Nomes da soberania. Ou a onça caetana
Tarifaço abre janela soberana ao Brasil. Na prática, o consumidor paga caro por bens desatualizados
"Deixe que me sinta mais gente pela ventura de contigo ter andado, de mãos dadas, por caminhos duros ou macios, em horas de riso ou de tristeza".
Antônio Maria, em Discurso a Caymmi.
Quem defende a democracia? Antonio Gueterres ou Donald Trump? Emmanuel Macron ou Netanyahu? A democracia precisa de quem a defenda. Porque, como disse Barack Obama, a democracia não é auto-executável.
No mundo contemporâneo, a democracia sobrevive ou é morta no campo sensível das instituições. Por meio da infiltração (ou não) de atos ilegais no aparelho do Estado. Feita por golpistas que buscam destruir o regime democrático. Pregando a mentira sobre o funcionamento de órgãos do Estado; ou exercendo chantagem política na elaboração de leis mediante o controle do Legislativo; ou substituindo juízes por julgadores de sua confiança para subjugar o Judiciário.
O tarifaço de Trump abre janela soberana ao Brasil. Porque a economia brasileira é uma das mais fechadas do mundo. Com muro tarifário de valores acima da média mundial. Na prática, o consumidor brasileiro paga caro por bens desatualizados. Na tecnologia e na inovação. Por isso, os produtos nacionais não são competitivos no mercado mundial. É urgente abrir o mercado brasileiro. Baixando tarifas. E aumentando a produtividade. Para ter competitividade.
Esta é uma dimensão da soberania brasileira. Soberania que compreende várias ouras dimensões. Esta ideia me veio após o almoço. Passando por minha estante. Desfilando títulos e autores lá desarrumados. À medida que os ia vendo, sentia na retina (e na alma) nosso país. Ali estão pedaços da soberania brasileira. Na economia, na arquitetura, na literatura, na ecologia, no cinema, na tecnologia, na gestão, na saúde, na educação. Porque soberania são realizações, tradições, crenças, o conjunto de fazeres de um povo.

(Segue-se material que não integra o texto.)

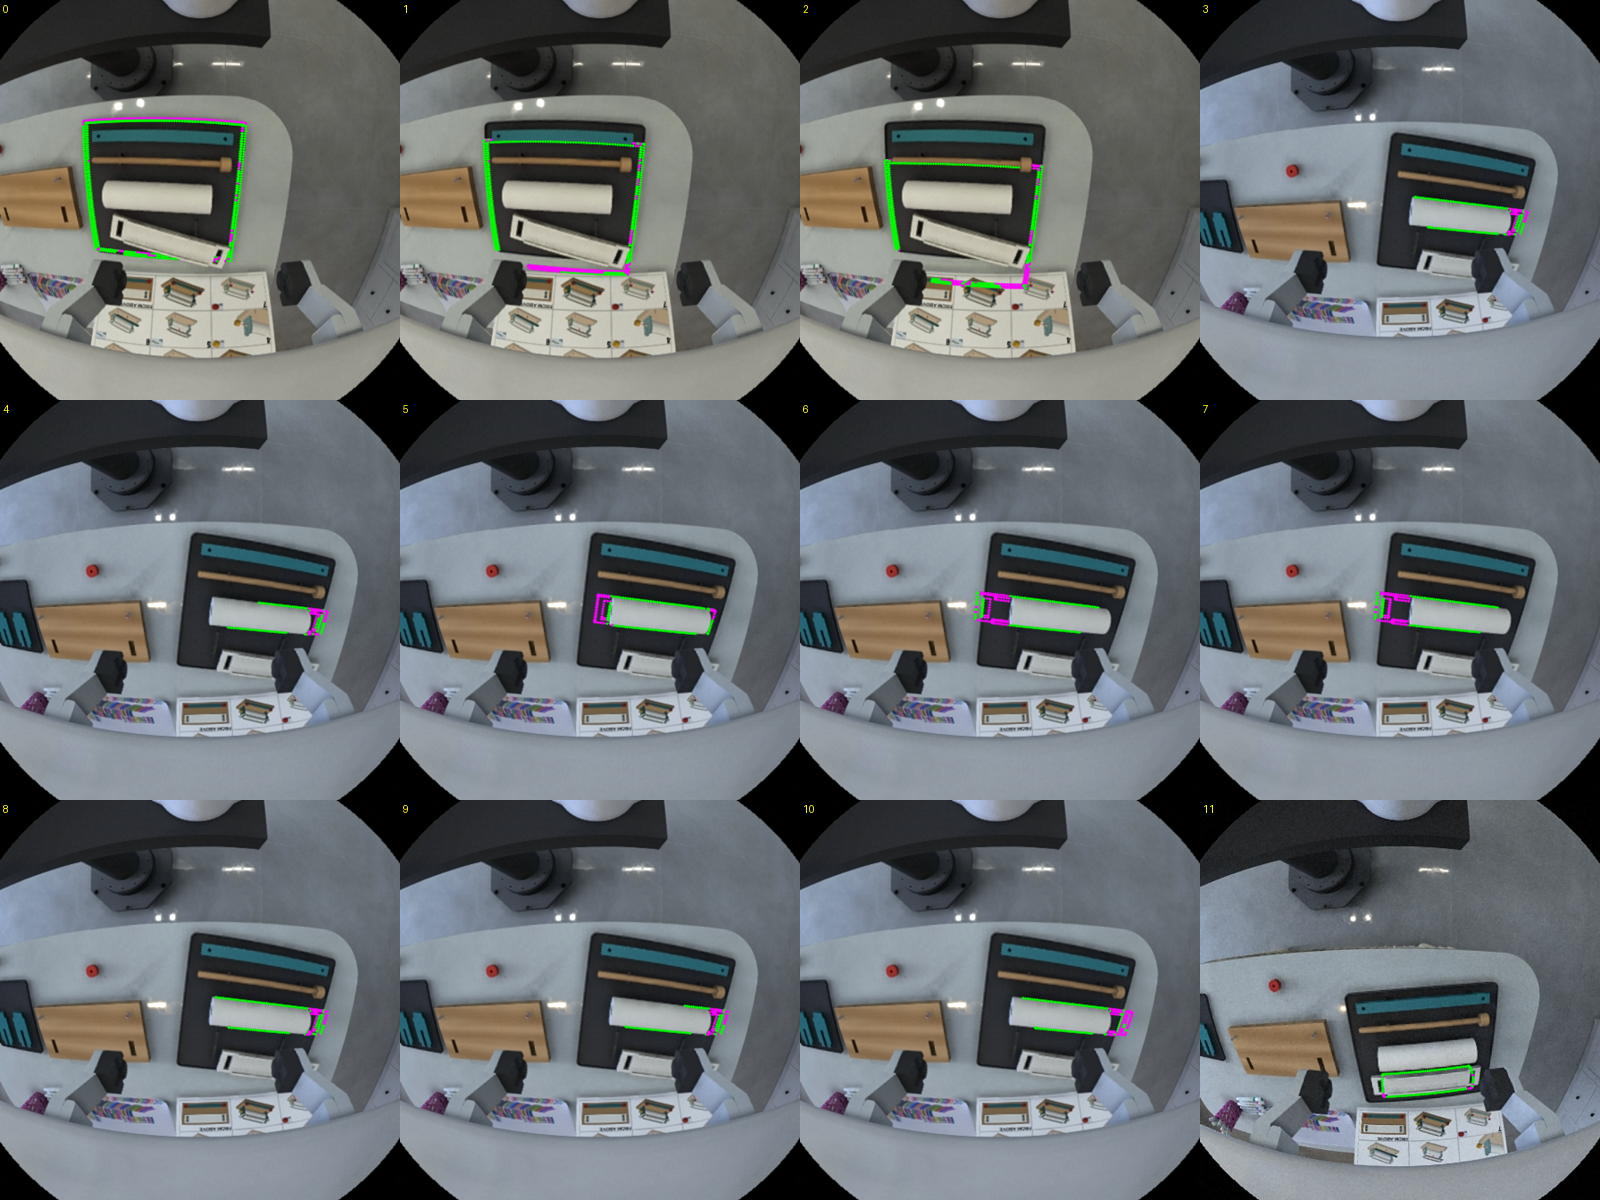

Assim: Roberto Campos, Celso Furtado, Edmar Bacha, Oscar Niemayer, Aloísio Magalhães, Lina Bo Bardi, Roberto Burle Marx, Clovis Cavalcanti, Sebastião Salgado, Marina Silva, Ailton Krenak, Glauber Rocha, Kleber Mendonça Filho, Fernanda Torres, Fernanda Montenegro, Nelson Pereira dos Santos, Cacá Diegues, Arnaldo Jabor, Walter Sales, Heitor Villa lobos, Antônio Carlos Jobim, Chico Buarque, Pixinguinha, Gilberto Gil, Ary Barroso, Cândido Portinari, João Câmara, Cícero Dias, Guimarães Rosa, João Cabral de Melo Neto, Clarice Lispector, Machado de Assis, Carlos Drummond de Andrade, Mario de Andrade, Gilberto Freyre, Anísio Teixeira, Paulo Freire, Pelé, Garrincha, Ronaldo fenômeno, Nise da Silveira, Carlos Chagas, Ivo Pitangui, Roberto Marinho, Assis Chateaubriand, Antônio Ermírio de Moraes, Olavo Setubal. E Joãozinho Trinta.
Aqui está a soberania brasileira. Representada por fração de sua inteligência. Aqui está breve expressão da ciência e da arte brasileiras. Quando se fala em soberania, é desses valores e suas obras que se está tratando.
No final de contas, o tarifaço abriu espaço soberano ao Brasil. Por ele, reapareceu na janela da várzea, onde moro, a onça caetana. Onça caetana é personagem de Ariano Suassuna. Em O Romance da Pedra do Reino. A onça é uma alegoria. Animando elemento estético. No imaginário popular. Diante da dureza da vida. Em problema doméstico ou ameaça de fora. A onça caetana, vestida de coragem lúdica, venceu a traição. E desfraldou, no azul da lucidez, o sonho da beleza de fazer o bem. O justo.